Introduced May 20, 2025 by Rosa L. Delauro · Last progress May 20, 2025
The bill expands access and affordability of diapers for low-income families and medically needy individuals through targeted federal funding and tax-advantaged accounts—improving health and reducing caregiving costs—while increasing federal expenditures and imposing new compliance, administrative, and reporting costs on manufacturers, states, and nonprofits.
Low-income families and parents will receive free diapers and diapering supplies through a federally supported program ($200M/year FY2026–2029), lowering out-of-pocket child-care costs.
People with disabilities and medically complex children and adults will gain greater access to medically necessary diapers/incontinence supplies (including allergen-free disposables), improving hygiene and health outcomes.
Employees and beneficiaries can use pre-tax HSA/Archer MSA funds and employer FSAs/HRAs to pay for medically necessary diapers and wipes, increasing affordability and flexibility of employer-provided and individual benefits.
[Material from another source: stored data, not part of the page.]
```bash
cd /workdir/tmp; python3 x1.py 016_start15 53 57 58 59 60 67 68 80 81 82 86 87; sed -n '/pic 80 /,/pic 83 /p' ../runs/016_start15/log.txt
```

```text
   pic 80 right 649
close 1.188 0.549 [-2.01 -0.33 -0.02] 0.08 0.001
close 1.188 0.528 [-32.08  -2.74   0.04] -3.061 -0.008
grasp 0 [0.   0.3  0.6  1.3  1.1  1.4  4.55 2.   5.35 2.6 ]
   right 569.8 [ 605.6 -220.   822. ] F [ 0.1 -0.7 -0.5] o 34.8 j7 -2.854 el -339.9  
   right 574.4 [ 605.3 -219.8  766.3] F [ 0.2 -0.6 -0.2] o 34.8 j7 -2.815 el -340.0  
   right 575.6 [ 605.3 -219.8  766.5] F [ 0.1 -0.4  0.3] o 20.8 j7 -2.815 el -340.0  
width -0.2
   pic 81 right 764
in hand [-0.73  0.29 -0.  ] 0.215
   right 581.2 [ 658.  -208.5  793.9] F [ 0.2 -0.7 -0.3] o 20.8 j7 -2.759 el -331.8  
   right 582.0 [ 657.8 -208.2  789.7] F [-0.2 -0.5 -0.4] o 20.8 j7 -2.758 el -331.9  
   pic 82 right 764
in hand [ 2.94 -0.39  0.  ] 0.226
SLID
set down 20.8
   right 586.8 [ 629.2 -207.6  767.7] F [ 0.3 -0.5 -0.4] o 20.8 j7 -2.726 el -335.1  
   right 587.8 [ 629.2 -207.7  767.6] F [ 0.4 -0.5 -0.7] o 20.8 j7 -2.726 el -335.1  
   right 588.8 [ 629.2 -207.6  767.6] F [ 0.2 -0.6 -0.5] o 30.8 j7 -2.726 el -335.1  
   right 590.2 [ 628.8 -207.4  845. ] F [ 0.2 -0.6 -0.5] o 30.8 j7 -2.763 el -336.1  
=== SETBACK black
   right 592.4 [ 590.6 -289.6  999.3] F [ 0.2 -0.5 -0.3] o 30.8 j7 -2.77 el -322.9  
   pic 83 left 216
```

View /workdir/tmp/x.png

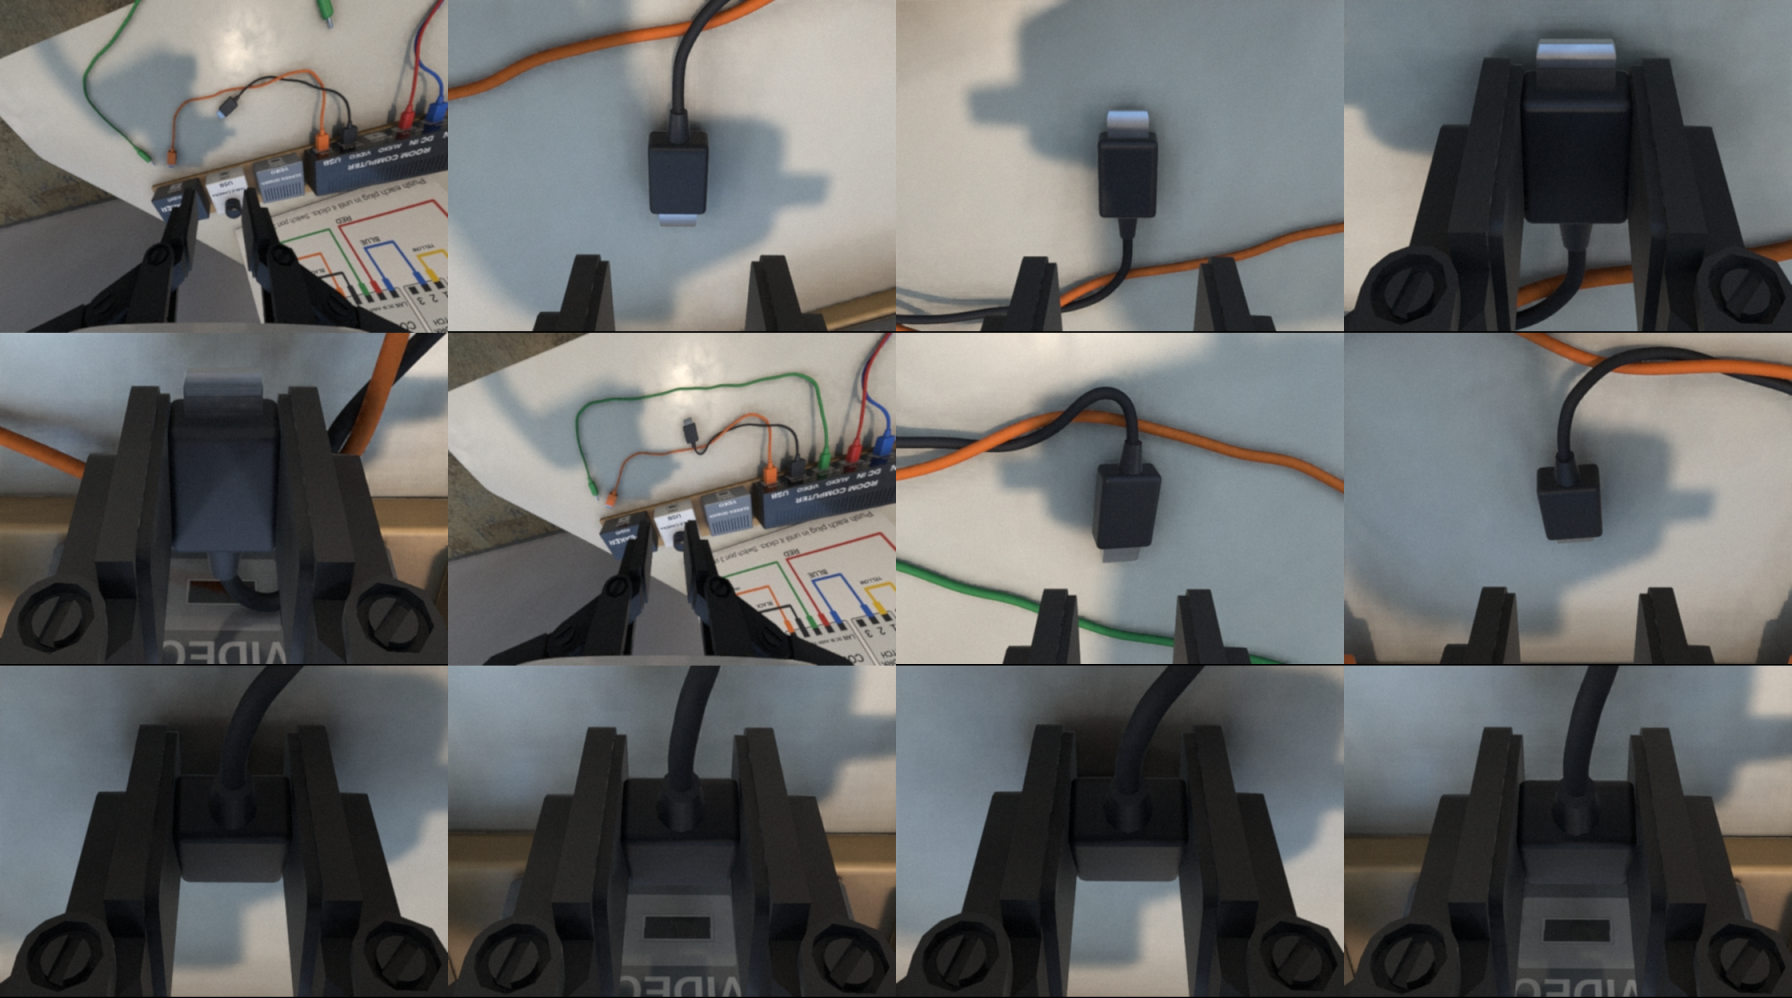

Taxpayers will face increased federal costs from the $200M/year program (FY2026–2029) and some reduction in federal revenue due to expanded tax-advantaged treatment of diaper purchases.
Manufacturers and suppliers must meet new product requirements (latex/common-allergen exclusions and retail quality standards), likely raising compliance and production costs that could be passed to consumers or reduce product availability.
States will incur new reporting, monitoring, and administrative duties (capped at 5%), requiring staff time and possibly reallocating resources from other programs.
Based on analysis of 3 sections of legislative text.
Directs increased SSBG funds and $200M/year (FY2026–2029) to diaper and incontinence assistance and makes medically necessary diapers reimbursable via HSAs/FSAs/HRAs/MSAs.
Sets the Social Services Block Grant (SSBG) formula to $1.9 billion for each fiscal year 2026–2029, requires States to apply any increase in SSBG allotments from that change to diaper and adult incontinence assistance, and provides a $200 million annual appropriation for FY2026–2029 to support those efforts and related technical assistance and evaluation. Expands tax-advantaged health accounts (HSAs, Archer MSAs, FSAs, HRAs) to treat medically necessary diapers and related diapering supplies as qualified medical expenses for reimbursement beginning in 2026.